Imagine that we have never seen ourselves in a mirror and that one day, by chance, we saw our reflected image: it is likely that at the beginning we felt surprised and we even wondered if this person was us. . Also imagine that we have a camera behind us and we are looking at the image as if it were a movie – our actions reflected on a screen would probably be a little strange to us, as if we were spectators rather than actors.
Now imagine that these feelings of strangeness cannot be explained by novelty or context: this is what happens to people who suffer from a specific type of disorder, depersonalization disorder.
It is called depersonalization disorder to a type of dissociative disorder, which is characterized by the hypothesis a certain break between mental faculties or an interruption or disconnection between them. In the case of depersonalization disorder, it is one’s own recognition or familiarity with oneself that has been disconnected.
Depersonalization disorder is characterized by the existence of an experience of great strangeness towards oneself. The feeling of being unreal arises, if you are not an actor but an observer of our own actions, the absence of self and / or a feeling of mental and physical numbness. Although such a sensation may not be sporadically symptomatic, the existence of this disorder is taken into account when these sensations occur habitually and / or persistently.
The presence of sensation of descorporización or of not being in the own body is habitual, experience of lack of property of the own body. All of this generates clinically significant discomfort and suffering and / or limitation in the person’s daily life.
The experience of this disorder can be really painful, given the feeling of not being real despite knowing the subject at a conscious level that he is. It is not uncommon for great fear to arise at the thought of losing your sanity, or even identifying yourself as an undead. Concentration and performance problems often arise in multiple tasks, including work. Depression and anxiety are often common if the problem is not resolved, and in some cases, thoughts of suicide may appear.
It is important to keep in mind that we are not dealing with a case of delirium or psychotic disorder, and that the judgment of reality is preserved (although there may be a weirdness of the environment is always known to be real) and that the feeling is not caused by other mental disorders, medical illnesses, or drug addiction.

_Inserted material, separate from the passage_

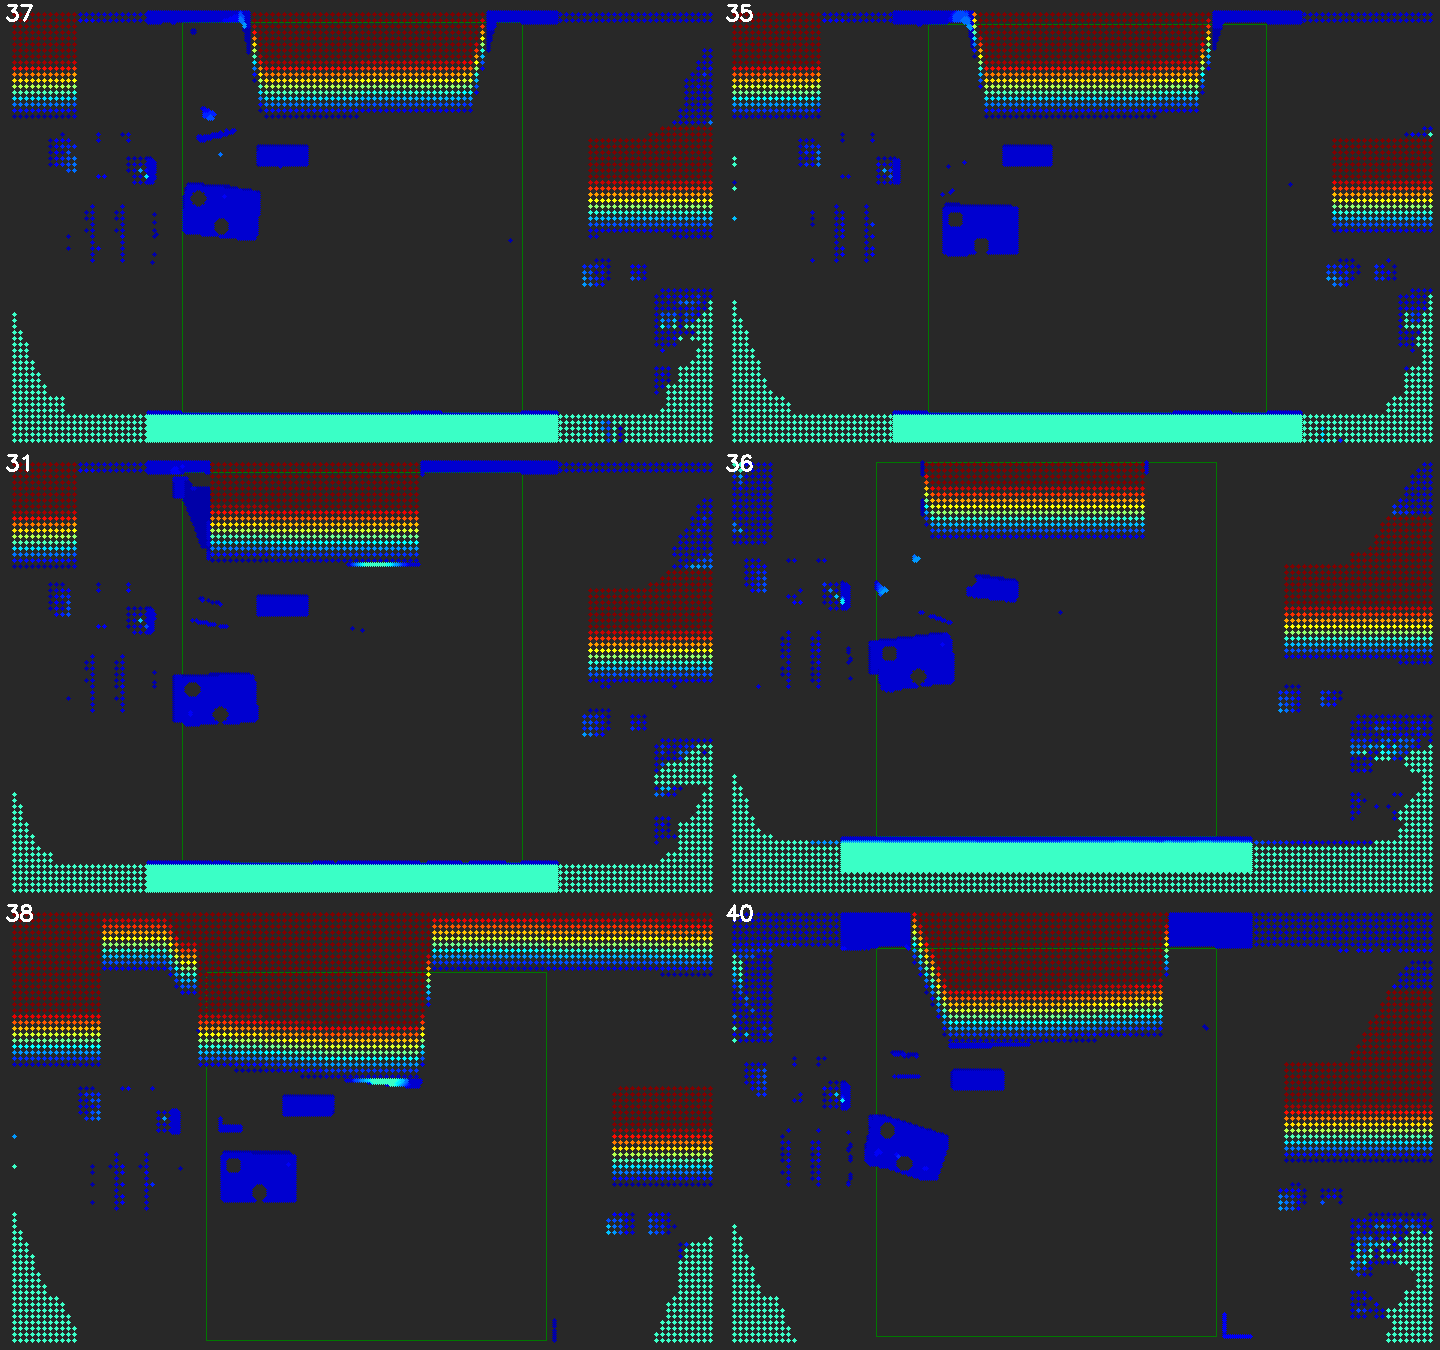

Despite this, it should be noted that depersonalization can appear as a symptom in these contexts, even if in this case we would speak of depersonalization as a symptom and not as a disorder in itself.
Another related alteration: non-realization
Depersonalization disorder may only arise as a strangeness to itself, but it is relatively common for feelings of strangeness towards the person himself are also given towards the perception of reality.
We are talking about unrealization, in which there are difficulties in perceiving the reality of things, often identifying the feeling as that of dreaming and perceiving the world as something unreal and false. Time and space are seen to be altered and the world begins to give a sense of artificiality and distortion.
The possible causes of depersonalization disorder can be many, there is no single possible cause for this and the exact causes of its occurrence being unknown in most cases.
However, as a dissociative disorder, it is usually associated with very stressful situations. Ongoing psychosocial stress, the presence of sexual abuse in childhood or today, the presence of high levels of panic, grieving situations following the death of loved ones or other traumatic events may be probable causes. or relatively frequent triggers.
Biologically, it has been observed in some experiments that patients with this disorder they have less activation in the sympathetic autonomic system and a reduction in electrodermal activity. Lower activation of the insula and activation in the ventrolateral prefrontal cortex have also been observed in the face of unpleasant stimuli. This pattern appears to reflect defensive behavior in the face of the presentation of aversive stimuli, reducing the emotional response to them and producing some of the symptoms.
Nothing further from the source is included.